A few weeks ago, I wrote a column regarding health care reform proposals under consideration by Congress and the president. I am compelled to visit this issue again because it is extremely important; proposed reforms will have a far-reaching effect on our economy and the very freedoms upon which our nation was founded.
A few weeks ago, I wrote a column regarding health care reform proposals under consideration by Congress and the president. That column generated some thoughtful letters to the editor and comments on the MPN Web site.
I am compelled to visit this issue again because it is extremely important; proposed reforms will have a far-reaching effect on our economy and the very freedoms upon which our nation was founded.
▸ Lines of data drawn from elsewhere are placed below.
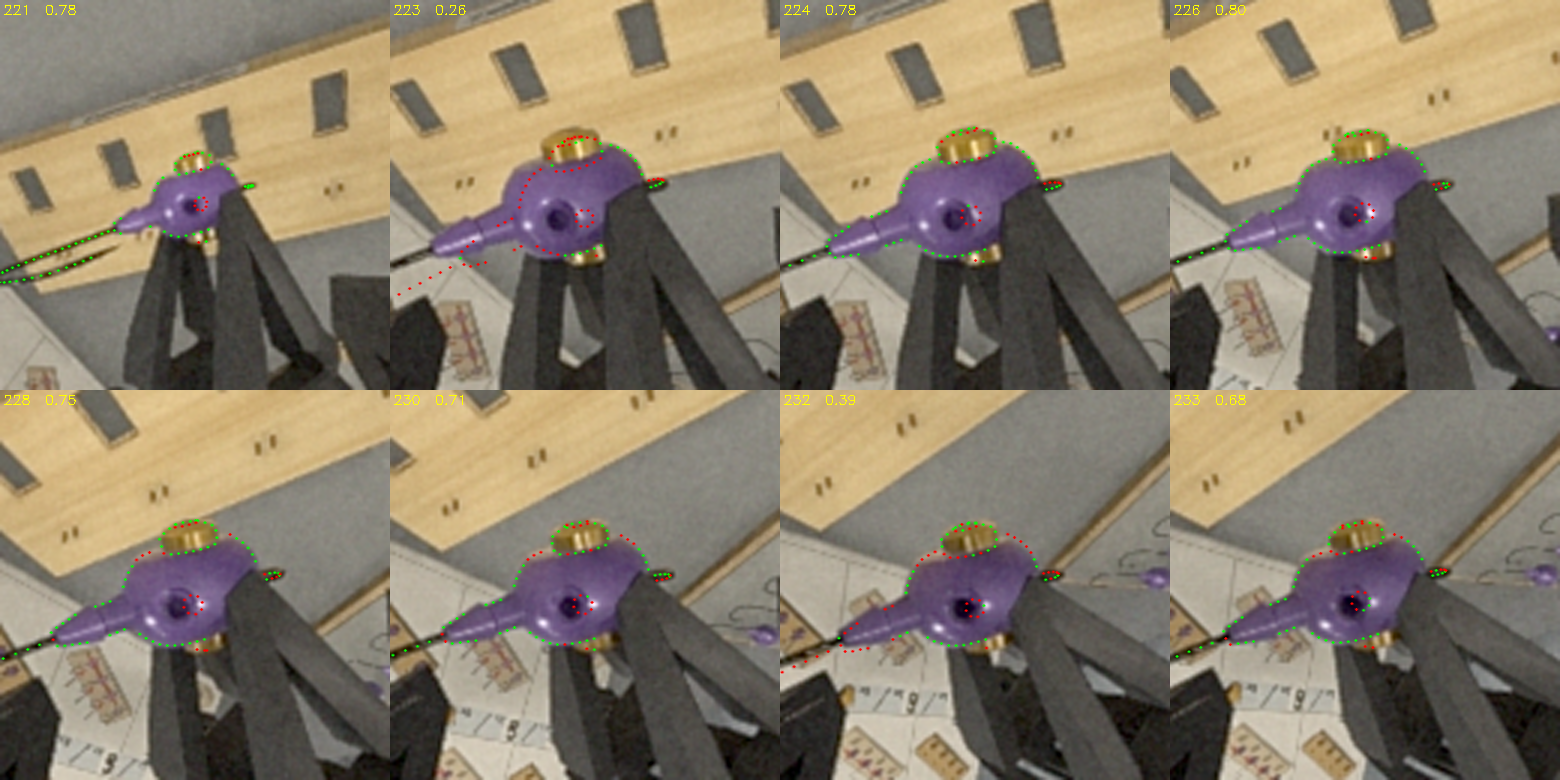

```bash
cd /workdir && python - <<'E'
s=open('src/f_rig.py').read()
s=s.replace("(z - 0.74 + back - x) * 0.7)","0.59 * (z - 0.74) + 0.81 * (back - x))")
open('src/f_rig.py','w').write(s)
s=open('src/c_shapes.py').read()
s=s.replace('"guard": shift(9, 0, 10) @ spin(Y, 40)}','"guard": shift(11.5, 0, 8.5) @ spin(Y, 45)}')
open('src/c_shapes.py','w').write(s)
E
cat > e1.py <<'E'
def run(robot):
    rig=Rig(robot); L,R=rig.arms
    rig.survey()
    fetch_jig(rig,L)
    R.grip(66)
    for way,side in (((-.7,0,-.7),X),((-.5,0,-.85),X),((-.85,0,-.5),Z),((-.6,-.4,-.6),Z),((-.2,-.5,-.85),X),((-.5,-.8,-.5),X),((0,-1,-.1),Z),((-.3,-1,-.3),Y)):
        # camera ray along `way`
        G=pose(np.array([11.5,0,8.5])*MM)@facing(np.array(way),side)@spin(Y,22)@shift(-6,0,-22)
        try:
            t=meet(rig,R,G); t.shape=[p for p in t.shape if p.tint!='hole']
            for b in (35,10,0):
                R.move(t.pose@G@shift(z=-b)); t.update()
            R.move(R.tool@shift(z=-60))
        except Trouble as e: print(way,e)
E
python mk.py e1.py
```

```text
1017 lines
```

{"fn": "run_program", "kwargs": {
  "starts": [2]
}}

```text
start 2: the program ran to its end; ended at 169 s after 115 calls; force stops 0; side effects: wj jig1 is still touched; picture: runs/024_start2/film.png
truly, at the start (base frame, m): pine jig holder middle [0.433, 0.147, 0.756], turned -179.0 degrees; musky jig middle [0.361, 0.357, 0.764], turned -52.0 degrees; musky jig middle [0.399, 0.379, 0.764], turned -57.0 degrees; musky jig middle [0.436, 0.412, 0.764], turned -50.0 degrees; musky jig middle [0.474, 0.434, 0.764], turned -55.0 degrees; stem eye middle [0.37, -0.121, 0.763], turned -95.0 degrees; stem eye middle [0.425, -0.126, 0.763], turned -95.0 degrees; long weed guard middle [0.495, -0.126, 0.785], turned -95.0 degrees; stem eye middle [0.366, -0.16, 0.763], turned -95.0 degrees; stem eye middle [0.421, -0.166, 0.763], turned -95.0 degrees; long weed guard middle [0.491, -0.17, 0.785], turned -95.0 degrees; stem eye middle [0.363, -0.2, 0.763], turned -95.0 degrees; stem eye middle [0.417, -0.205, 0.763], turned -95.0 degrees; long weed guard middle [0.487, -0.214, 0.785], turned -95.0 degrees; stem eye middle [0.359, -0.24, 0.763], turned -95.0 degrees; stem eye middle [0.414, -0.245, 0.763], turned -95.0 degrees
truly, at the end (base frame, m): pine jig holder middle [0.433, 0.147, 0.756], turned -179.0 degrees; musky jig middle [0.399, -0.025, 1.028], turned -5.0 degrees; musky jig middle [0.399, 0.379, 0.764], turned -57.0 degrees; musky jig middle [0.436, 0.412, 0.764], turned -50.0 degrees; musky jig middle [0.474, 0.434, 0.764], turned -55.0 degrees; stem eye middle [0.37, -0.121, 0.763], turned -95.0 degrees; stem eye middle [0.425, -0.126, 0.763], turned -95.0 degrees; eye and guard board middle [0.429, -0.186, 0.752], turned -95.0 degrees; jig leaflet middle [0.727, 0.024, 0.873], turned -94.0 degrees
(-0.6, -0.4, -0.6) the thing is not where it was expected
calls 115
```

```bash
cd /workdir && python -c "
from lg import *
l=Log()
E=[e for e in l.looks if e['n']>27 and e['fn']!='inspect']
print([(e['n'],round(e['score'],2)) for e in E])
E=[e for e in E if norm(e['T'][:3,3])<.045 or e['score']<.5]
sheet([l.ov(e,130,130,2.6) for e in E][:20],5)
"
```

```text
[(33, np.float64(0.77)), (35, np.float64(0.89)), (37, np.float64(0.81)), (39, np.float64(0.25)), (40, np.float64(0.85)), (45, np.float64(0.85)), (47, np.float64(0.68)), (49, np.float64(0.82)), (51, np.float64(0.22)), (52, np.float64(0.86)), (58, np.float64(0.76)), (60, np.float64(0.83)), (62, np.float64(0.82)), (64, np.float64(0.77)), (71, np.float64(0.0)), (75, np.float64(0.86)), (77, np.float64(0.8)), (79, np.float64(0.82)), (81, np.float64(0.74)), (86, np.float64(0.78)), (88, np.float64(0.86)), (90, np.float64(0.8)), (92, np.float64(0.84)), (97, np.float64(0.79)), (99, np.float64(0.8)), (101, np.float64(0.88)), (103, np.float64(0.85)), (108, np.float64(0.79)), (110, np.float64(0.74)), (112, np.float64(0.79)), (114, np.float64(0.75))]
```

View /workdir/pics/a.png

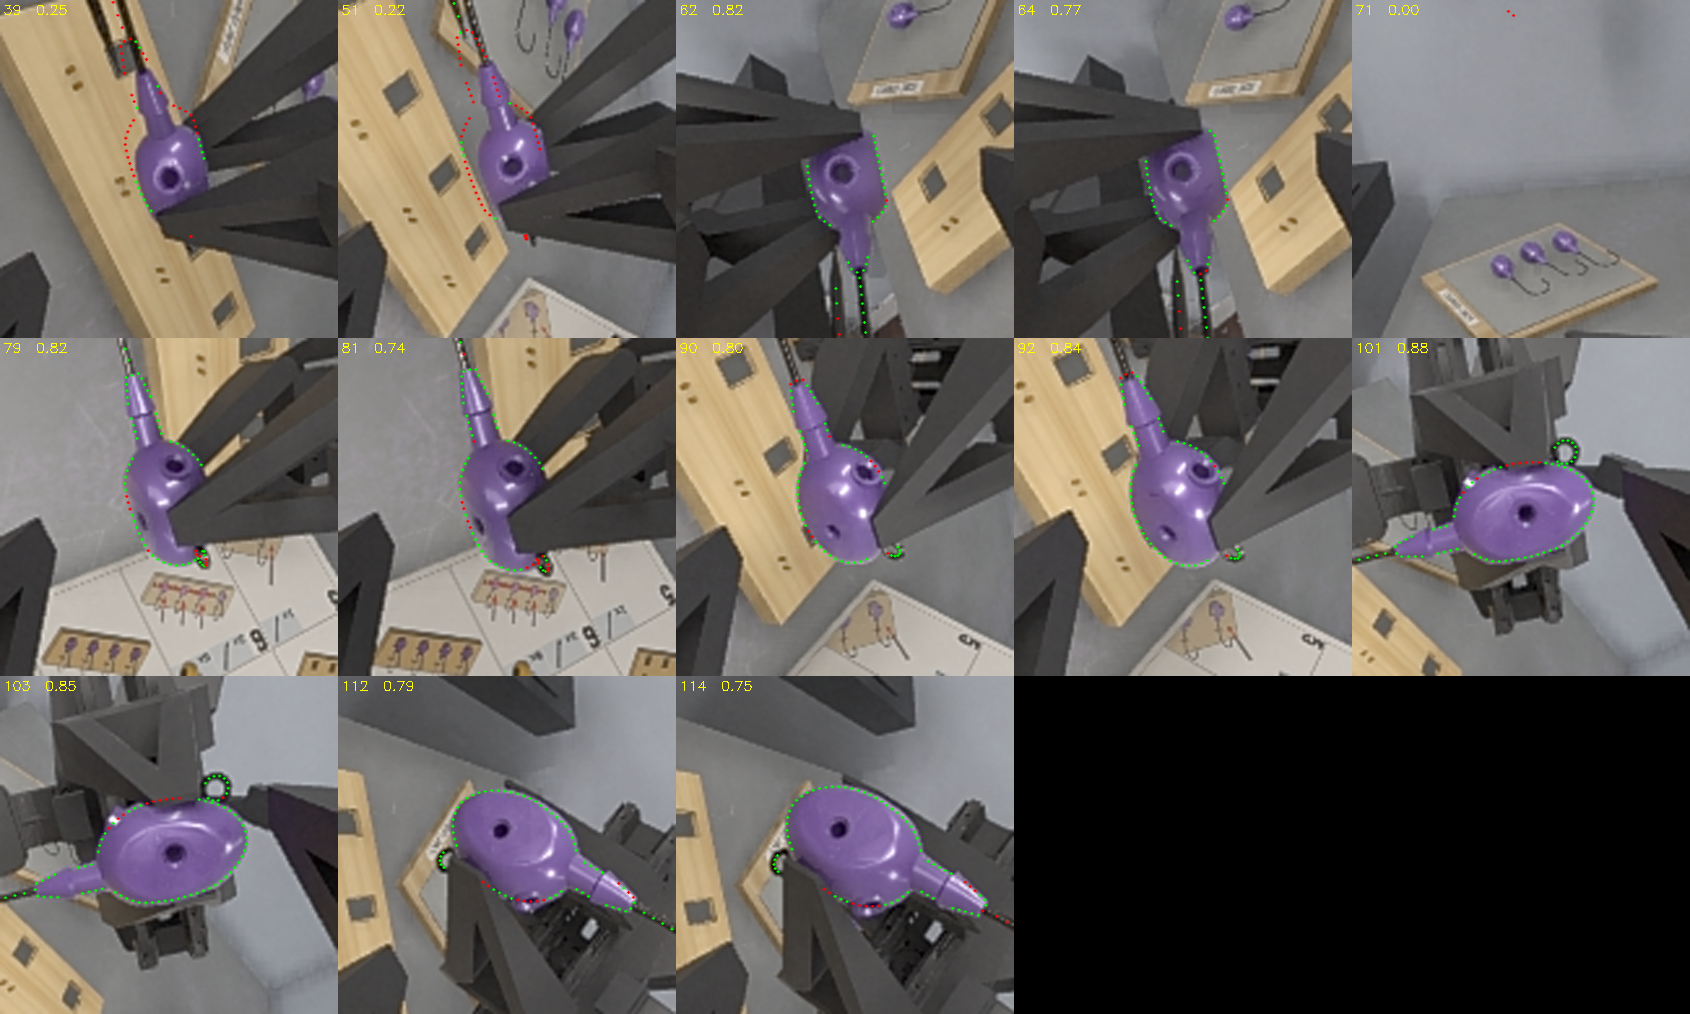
Even if reform laws aren’t passed this year, the issue will return next year. We should know what we are asking for before we get it.
President Obama wants a health bill ready for his signature by September. In my opinion, the sense of urgency is spurred by two deliberately mischaracterized reports, promulgated by our president and other advocates of socialized medicine.
The first regards the number of uninsured in this country, usually quoted as 50 million. The number (actually 46.5 million, about 16 percent of the population) is derived from the Census Report “Income, Poverty and Health Insurance Coverage in the US: 2005.” According to co-author Cheryl Lee Hill, the number of citizens covered by Medicare and Medicaid is actually under-reported. With closer scrutiny we find additional data indicating that 8.3 million of the uninsured earn between $50,000 and $74,999, and another 8.74 million make over $75,000; in other words, the uninsured from these groups either are eligible for existing benefits but choose not to enroll in programs; or can afford insurance, but choose not to buy it. Another 9.487 million of the uninsured are illegals or visitors, not even U.S. citizens. And, finally, the Congressional Budget Office estimates that 45 percent of uninsured are “transitional” (between jobs), and will be insured within four months.
The Congressional Budget Office projects a price tag of $1 trillion over the next decade to pay for health insurance for the deliberately uninsured and others. Government predictions being what they are, the cost would undoubtedly be more — lots more — from the pockets of taxpayers.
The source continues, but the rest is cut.